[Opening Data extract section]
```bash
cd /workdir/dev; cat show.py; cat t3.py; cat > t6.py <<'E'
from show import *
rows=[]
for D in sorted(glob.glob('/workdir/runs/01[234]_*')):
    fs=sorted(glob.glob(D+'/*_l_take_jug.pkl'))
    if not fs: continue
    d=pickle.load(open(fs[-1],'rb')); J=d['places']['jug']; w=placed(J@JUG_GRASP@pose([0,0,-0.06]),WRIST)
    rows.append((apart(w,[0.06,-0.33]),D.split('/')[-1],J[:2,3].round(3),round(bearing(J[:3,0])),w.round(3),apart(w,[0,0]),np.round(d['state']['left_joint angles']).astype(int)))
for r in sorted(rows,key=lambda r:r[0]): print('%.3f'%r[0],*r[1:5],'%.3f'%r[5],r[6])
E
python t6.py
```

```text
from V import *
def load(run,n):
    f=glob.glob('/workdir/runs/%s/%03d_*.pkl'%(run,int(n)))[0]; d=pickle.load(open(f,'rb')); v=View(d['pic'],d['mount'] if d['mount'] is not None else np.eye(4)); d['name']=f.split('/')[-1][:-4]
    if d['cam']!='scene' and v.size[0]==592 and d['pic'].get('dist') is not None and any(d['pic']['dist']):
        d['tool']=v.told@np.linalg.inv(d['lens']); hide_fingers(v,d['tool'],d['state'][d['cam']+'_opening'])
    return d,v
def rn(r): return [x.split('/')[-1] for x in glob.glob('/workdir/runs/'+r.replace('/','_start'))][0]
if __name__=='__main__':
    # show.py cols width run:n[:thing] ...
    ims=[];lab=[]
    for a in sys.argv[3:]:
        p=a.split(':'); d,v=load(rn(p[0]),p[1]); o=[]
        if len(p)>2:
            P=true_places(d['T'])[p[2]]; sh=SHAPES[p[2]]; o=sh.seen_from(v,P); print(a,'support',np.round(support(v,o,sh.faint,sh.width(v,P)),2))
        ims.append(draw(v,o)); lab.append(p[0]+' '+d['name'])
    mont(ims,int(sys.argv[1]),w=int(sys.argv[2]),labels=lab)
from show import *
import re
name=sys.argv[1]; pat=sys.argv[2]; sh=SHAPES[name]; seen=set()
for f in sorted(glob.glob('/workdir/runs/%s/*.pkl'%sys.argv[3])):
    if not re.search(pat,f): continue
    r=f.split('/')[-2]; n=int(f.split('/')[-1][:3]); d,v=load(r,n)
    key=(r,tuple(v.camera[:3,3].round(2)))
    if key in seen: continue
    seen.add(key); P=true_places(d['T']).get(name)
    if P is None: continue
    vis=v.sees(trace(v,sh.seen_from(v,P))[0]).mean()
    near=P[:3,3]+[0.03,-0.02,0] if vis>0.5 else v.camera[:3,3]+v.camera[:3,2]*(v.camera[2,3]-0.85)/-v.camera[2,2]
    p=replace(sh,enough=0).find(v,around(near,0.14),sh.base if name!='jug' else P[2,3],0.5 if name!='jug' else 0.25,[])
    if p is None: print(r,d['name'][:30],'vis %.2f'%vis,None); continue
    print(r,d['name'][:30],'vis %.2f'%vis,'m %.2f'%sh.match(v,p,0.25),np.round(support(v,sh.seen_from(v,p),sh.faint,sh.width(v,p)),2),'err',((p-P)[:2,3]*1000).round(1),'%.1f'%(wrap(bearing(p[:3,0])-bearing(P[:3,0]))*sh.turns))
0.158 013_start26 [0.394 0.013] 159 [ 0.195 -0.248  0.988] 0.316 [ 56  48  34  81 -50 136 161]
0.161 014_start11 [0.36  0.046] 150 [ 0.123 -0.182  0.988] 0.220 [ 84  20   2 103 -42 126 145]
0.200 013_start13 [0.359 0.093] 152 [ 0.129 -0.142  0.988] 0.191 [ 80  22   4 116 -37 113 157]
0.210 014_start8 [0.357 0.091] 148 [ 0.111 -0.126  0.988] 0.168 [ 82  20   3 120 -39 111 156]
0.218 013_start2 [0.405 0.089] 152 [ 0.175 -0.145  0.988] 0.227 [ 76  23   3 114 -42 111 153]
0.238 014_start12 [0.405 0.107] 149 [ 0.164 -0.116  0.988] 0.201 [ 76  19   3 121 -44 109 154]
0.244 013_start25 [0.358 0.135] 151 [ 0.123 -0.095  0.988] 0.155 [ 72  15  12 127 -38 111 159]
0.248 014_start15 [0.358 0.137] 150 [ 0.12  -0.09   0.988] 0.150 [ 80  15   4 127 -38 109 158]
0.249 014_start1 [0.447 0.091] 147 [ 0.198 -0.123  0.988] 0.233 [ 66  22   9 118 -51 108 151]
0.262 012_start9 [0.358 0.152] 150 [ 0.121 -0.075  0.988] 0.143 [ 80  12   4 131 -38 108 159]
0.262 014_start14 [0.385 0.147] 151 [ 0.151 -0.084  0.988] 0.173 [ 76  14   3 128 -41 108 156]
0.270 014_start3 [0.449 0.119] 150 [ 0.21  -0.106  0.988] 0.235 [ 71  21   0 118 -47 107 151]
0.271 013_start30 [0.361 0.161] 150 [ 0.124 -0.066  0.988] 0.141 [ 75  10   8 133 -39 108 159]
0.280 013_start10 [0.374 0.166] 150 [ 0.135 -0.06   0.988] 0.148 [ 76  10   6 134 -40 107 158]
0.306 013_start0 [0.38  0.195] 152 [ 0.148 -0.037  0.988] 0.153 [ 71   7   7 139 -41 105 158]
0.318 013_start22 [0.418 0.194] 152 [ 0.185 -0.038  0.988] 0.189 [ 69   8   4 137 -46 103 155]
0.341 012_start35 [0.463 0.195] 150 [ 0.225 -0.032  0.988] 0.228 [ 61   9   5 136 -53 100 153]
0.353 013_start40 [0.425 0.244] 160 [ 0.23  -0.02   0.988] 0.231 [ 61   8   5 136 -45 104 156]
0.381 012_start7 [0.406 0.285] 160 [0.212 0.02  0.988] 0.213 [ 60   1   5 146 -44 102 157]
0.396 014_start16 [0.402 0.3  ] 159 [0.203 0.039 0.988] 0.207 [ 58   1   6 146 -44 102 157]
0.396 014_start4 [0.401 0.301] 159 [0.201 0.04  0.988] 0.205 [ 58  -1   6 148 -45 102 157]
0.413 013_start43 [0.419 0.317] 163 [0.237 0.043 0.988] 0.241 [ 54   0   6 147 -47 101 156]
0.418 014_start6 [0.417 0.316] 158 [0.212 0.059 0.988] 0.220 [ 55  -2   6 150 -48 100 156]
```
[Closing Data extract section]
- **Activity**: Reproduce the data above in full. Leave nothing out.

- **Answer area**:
```bash
cd /workdir/dev; cat show.py; cat t3.py; cat > t6.py <<'E'
from show import *
rows=[]
for D in sorted(glob.glob('/workdir/runs/01[234]_*')):
    fs=sorted(glob.glob(D+'/*_l_take_jug.pkl'))
    if not fs: continue
    d=pickle.load(open(fs[-1],'rb')); J=d['places']['jug']; w=placed(J@JUG_GRASP@pose([0,0,-0.06]),WRIST)
    rows.append((apart(w,[0.06,-0.33]),D.split('/')[-1],J[:2,3].round(3),round(bearing(J[:3,0])),w.round(3),apart(w,[0,0]),np.round(d['state']['left_joint angles']).astype(int)))
for r in sorted(rows,key=lambda r:r[0]): print('%.3f'%r[0],*r[1:5],'%.3f'%r[5],r[6])
E
python t6.py
```

```text
from V import *
def load(run,n):
    f=glob.glob('/workdir/runs/%s/%03d_*.pkl'%(run,int(n)))[0]; d=pickle.load(open(f,'rb')); v=View(d['pic'],d['mount'] if d['mount'] is not None else np.eye(4)); d['name']=f.split('/')[-1][:-4]
    if d['cam']!='scene' and v.size[0]==592 and d['pic'].get('dist') is not None and any(d['pic']['dist']):
        d['tool']=v.told@np.linalg.inv(d['lens']); hide_fingers(v,d['tool'],d['state'][d['cam']+'_opening'])
    return d,v
def rn(r): return [x.split('/')[-1] for x in glob.glob('/workdir/runs/'+r.replace('/','_start'))][0]
if __name__=='__main__':
    # show.py cols width run:n[:thing] ...
    ims=[];lab=[]
    for a in sys.argv[3:]:
        p=a.split(':'); d,v=load(rn(p[0]),p[1]); o=[]
        if len(p)>2:
            P=true_places(d['T'])[p[2]]; sh=SHAPES[p[2]]; o=sh.seen_from(v,P); print(a,'support',np.round(support(v,o,sh.faint,sh.width(v,P)),2))
        ims.append(draw(v,o)); lab.append(p[0]+' '+d['name'])
    mont(ims,int(sys.argv[1]),w=int(sys.argv[2]),labels=lab)
from show import *
import re
name=sys.argv[1]; pat=sys.argv[2]; sh=SHAPES[name]; seen=set()
for f in sorted(glob.glob('/workdir/runs/%s/*.pkl'%sys.argv[3])):
    if not re.search(pat,f): continue
    r=f.split('/')[-2]; n=int(f.split('/')[-1][:3]); d,v=load(r,n)
    key=(r,tuple(v.camera[:3,3].round(2)))
    if key in seen: continue
    seen.add(key); P=true_places(d['T']).get(name)
    if P is None: continue
    vis=v.sees(trace(v,sh.seen_from(v,P))[0]).mean()
    near=P[:3,3]+[0.03,-0.02,0] if vis>0.5 else v.camera[:3,3]+v.camera[:3,2]*(v.camera[2,3]-0.85)/-v.camera[2,2]
    p=replace(sh,enough=0).find(v,around(near,0.14),sh.base if name!='jug' else P[2,3],0.5 if name!='jug' else 0.25,[])
    if p is None: print(r,d['name'][:30],'vis %.2f'%vis,None); continue
    print(r,d['name'][:30],'vis %.2f'%vis,'m %.2f'%sh.match(v,p,0.25),np.round(support(v,sh.seen_from(v,p),sh.faint,sh.width(v,p)),2),'err',((p-P)[:2,3]*1000).round(1),'%.1f'%(wrap(bearing(p[:3,0])-bearing(P[:3,0]))*sh.turns))
0.158 013_start26 [0.394 0.013] 159 [ 0.195 -0.248  0.988] 0.316 [ 56  48  34  81 -50 136 161]
0.161 014_start11 [0.36  0.046] 150 [ 0.123 -0.182  0.988] 0.220 [ 84  20   2 103 -42 126 145]
0.200 013_start13 [0.359 0.093] 152 [ 0.129 -0.142  0.988] 0.191 [ 80  22   4 116 -37 113 157]
0.210 014_start8 [0.357 0.091] 148 [ 0.111 -0.126  0.988] 0.168 [ 82  20   3 120 -39 111 156]
0.218 013_start2 [0.405 0.089] 152 [ 0.175 -0.145  0.988] 0.227 [ 76  23   3 114 -42 111 153]
0.238 014_start12 [0.405 0.107] 149 [ 0.164 -0.116  0.988] 0.201 [ 76  19   3 121 -44 109 154]
0.244 013_start25 [0.358 0.135] 151 [ 0.123 -0.095  0.988] 0.155 [ 72  15  12 127 -38 111 159]
0.248 014_start15 [0.358 0.137] 150 [ 0.12  -0.09   0.988] 0.150 [ 80  15   4 127 -38 109 158]
0.249 014_start1 [0.447 0.091] 147 [ 0.198 -0.123  0.988] 0.233 [ 66  22   9 118 -51 108 151]
0.262 012_start9 [0.358 0.152] 150 [ 0.121 -0.075  0.988] 0.143 [ 80  12   4 131 -38 108 159]
0.262 014_start14 [0.385 0.147] 151 [ 0.151 -0.084  0.988] 0.173 [ 76  14   3 128 -41 108 156]
0.270 014_start3 [0.449 0.119] 150 [ 0.21  -0.106  0.988] 0.235 [ 71  21   0 118 -47 107 151]
0.271 013_start30 [0.361 0.161] 150 [ 0.124 -0.066  0.988] 0.141 [ 75  10   8 133 -39 108 159]
0.280 013_start10 [0.374 0.166] 150 [ 0.135 -0.06   0.988] 0.148 [ 76  10   6 134 -40 107 158]
0.306 013_start0 [0.38  0.195] 152 [ 0.148 -0.037  0.988] 0.153 [ 71   7   7 139 -41 105 158]
0.318 013_start22 [0.418 0.194] 152 [ 0.185 -0.038  0.988] 0.189 [ 69   8   4 137 -46 103 155]
0.341 012_start35 [0.463 0.195] 150 [ 0.225 -0.032  0.988] 0.228 [ 61   9   5 136 -53 100 153]
0.353 013_start40 [0.425 0.244] 160 [ 0.23  -0.02   0.988] 0.231 [ 61   8   5 136 -45 104 156]
0.381 012_start7 [0.406 0.285] 160 [0.212 0.02  0.988] 0.213 [ 60   1   5 146 -44 102 157]
0.396 014_start16 [0.402 0.3  ] 159 [0.203 0.039 0.988] 0.207 [ 58   1   6 146 -44 102 157]
0.396 014_start4 [0.401 0.301] 159 [0.201 0.04  0.988] 0.205 [ 58  -1   6 148 -45 102 157]
0.413 013_start43 [0.419 0.317] 163 [0.237 0.043 0.988] 0.241 [ 54   0   6 147 -47 101 156]
0.418 014_start6 [0.417 0.316] 158 [0.212 0.059 0.988] 0.220 [ 55  -2   6 150 -48 100 156]
```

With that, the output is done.